The lobby was coated in shadows. Bookshelves blocked the thin light from the windows, and the circulation desk created its own pool of darkness. Eve wondered why it was okay with Malcolm for her to enter an empty building with a boy she barely knew (or thought she barely knew)—especially a public building with shadows that could hide anyone. Before she’d entered the house on Hall Avenue, Malcolm had checked every room. He always watched the street as she got into his car. Yet he had simply dropped her off here.

She tried to tell herself that meant this place was safe.

She still didn’t like the shadows or the silence.

“You get the lights, and I’ll switch on the computers, okay?” Zach didn’t wait for her to respond. Instead, he headed for a bin beside the door. It was positioned beneath a slot in the wall, and it overflowed with books.

She didn’t know where the light switches were. She couldn’t ask. Instead, she chose a direction and walked toward that wall, hoping she’d see the switches before Zach noticed that she was aimless. At least she could remember what a light switch was. Zach rolled the book bin toward the circulation desk. A few books toppled off the top, and he bent to pick them up—buying her time to spot a bank of light switches by the corner. She lunged for them and flicked them on. Yellowish light spread across the lobby. The shadows faded somewhat, washed away, and she exhaled in relief.

With the lights on, Zach ducked behind the desk and turned on the computers. One after another, they hummed to life. She watched him, glad he hadn’t asked her to do that, trying to memorize which buttons he pushed in case she had to do it later. As if he’d felt her watching him, Zach raised his head. “You okay? You seem … quiet today. Not that you aren’t usually the antigarrulous type. And that was an impressively convoluted sentence, if I do say so myself.”
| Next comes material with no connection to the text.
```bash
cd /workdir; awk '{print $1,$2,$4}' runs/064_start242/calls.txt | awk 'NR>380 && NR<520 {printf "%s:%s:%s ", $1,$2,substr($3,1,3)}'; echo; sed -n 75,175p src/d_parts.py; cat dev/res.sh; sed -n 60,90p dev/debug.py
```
“Very impressive,” she agreed.

“Like the New York pretzel of sentences. Or croissant. And now I’m hungry.” Finished with the computers, he set the paper bag that she’d seen him carrying on the desk, and he pulled out a bagel with flecks of pepper, onion, sesame seeds, and poppy seeds. “Your bagel, my lady.” It rained seeds on the desk. His was plain.

She picked up the bread—“bagel,” he’d called it. With all the seeds, it looked like a feast for a bird. But she must have eaten one before. He was acting as if this was their routine. Out of the corner of her eye, she watched him split his bagel in half, spread cream cheese on both halves, and then close them back together like a sandwich. She mimicked him and then took a bite. The seeds stuck to her teeth.

“Despite legends to the contrary,” Zach said, “bagels have nothing to do with the shape of the King of Poland’s stirrups.”

Eve heard a soft thump. “Did you hear that?” she asked. The bagel suddenly tasted like cardboard in her mouth. She quit chewing and listened. She’d thought the sound had come from Patti Langley’s office. But her door was shut, the light was off, and the sound didn’t repeat.

“Hear what?” Zach asked. “The agony of a dozen legends, condemned to history’s ‘false’ list, crying out at once? Also false: Twinkies having an infinite shelf life, and Caesar salad having anything to do with Julius Caesar.”

She stared at the office door until she’d convinced herself she’d imagined the noise.

Finishing his bagel, Zach swept the crumbs into the bag. She handed him her partially eaten bagel. “I’d say you eat like a bird, but birds eat half their weight in food every day,” he said.

“Just not hungry today.”

“Too many factoids sour your appetite? Sorry. It’s just that you …” He trailed off. “Right. Okay. We should process the returns.”